Posted on 2/1/13 at 12:21 pm
Posted by BluegrassBelle
RIP Hefty Lefty - 1981-2019
Member since Nov 2010
108365 posts
Posted on 2/1/13 at 12:21 pm
The Smithsonian has been rerunning some football based articles with the Super Bowl coming up and figured someone might enjoy this one.

Apparently the reason we have the forward pass is because the game became so violent that in order to prevent multiple fatalities representatives of the 62 schools participating in football at the time met to change rules to make the game safer. Pretty interesting stuff.

LINK
Posted by ProjectP2294
West St. Louis County
Member since May 2007
79105 posts
Posted on 2/1/13 at 12:29 pm to
Link is blocked for me. But wasn't it all-around badass, and manliest man ever to live, Teddy Roosevelt that ushered in the forward pass?
Posted by TxTiger82
Member since Sep 2004
34327 posts
Posted on 2/1/13 at 12:31 pm to
Great article. Thanks for posting. Interestingly, the same set of reforms - prompted by Teddy Roosevelt's involvement - created the organization that would become the NCAA.

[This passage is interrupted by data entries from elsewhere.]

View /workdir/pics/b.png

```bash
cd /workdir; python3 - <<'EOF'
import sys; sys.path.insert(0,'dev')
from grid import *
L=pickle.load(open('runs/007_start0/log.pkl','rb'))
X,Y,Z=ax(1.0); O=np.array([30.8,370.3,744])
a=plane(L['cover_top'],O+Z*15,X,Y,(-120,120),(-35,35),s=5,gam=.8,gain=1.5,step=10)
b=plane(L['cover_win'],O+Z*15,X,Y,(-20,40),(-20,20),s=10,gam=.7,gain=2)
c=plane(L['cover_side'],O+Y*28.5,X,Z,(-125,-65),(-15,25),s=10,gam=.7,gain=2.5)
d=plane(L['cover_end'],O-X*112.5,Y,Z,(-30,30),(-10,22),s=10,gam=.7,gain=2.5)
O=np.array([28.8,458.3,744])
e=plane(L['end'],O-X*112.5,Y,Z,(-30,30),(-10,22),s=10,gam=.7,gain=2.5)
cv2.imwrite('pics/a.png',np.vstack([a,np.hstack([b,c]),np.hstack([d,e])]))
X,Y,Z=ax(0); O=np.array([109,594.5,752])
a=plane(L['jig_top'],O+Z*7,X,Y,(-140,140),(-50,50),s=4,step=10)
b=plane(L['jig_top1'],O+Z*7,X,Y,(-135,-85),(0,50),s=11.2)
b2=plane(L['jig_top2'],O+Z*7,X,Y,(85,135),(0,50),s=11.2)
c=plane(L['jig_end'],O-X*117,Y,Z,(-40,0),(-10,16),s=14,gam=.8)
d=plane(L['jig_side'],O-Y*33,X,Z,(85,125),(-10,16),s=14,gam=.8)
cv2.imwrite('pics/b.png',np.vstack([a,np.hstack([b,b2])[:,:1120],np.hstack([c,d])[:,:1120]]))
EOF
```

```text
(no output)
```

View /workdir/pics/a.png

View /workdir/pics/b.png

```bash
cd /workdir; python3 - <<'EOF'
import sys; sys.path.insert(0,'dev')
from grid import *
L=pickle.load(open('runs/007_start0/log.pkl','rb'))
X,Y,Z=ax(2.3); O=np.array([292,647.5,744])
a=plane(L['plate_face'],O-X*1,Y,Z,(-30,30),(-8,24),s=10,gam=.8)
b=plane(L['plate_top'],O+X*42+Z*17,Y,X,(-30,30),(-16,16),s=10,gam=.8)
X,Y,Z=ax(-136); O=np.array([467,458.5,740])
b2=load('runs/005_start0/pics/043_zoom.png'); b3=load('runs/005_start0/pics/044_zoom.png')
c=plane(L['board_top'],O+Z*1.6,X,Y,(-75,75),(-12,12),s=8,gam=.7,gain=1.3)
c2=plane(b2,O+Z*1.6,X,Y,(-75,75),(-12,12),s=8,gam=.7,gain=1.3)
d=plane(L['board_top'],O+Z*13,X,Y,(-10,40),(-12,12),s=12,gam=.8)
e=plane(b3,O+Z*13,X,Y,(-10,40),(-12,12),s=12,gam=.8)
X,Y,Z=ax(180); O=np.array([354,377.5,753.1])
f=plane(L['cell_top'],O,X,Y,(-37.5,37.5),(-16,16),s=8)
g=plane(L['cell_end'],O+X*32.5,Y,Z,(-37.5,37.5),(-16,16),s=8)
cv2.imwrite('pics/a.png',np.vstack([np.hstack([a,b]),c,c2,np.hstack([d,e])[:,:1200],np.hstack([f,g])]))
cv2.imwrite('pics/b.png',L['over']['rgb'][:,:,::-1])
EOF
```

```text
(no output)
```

Posted by Archie Bengal Bunker
Member since Jun 2008
15603 posts
Posted on 2/1/13 at 12:32 pm to
quote:

Apparently the reason we have the forward pass is because the game became so violent


Thanks Obama!

Posted by BluegrassBelle
RIP Hefty Lefty - 1981-2019
Member since Nov 2010
108365 posts
Posted on 2/1/13 at 12:34 pm to
quote:

Link is blocked for me. But wasn't it all-around badass, and manliest man ever to live, Teddy Roosevelt that ushered in the forward pass?


He initiated it indeed.

From the article:

quote:

By 1905, college football was all the rage, attracting tens of thousands of fans to games at a time when major-league baseball teams often attracted only 3,000—and pro football was still more than a decade away. But it was also an increasingly violent and deadly passion. There were 18 fatalities nationwide that year, including three college players (the rest were high-school athletes), and President Theodore Roosevelt, whose son was on the freshmen team at Harvard University, made it clear he wanted reforms amid calls by some to abolish the college game. In a commencement address at the school earlier in the year, Roosevelt alluded to the increasingly violent nature of football saying, “Brutality in playing a game should awaken the heartiest and most plainly shown contempt for the player guilty of it.”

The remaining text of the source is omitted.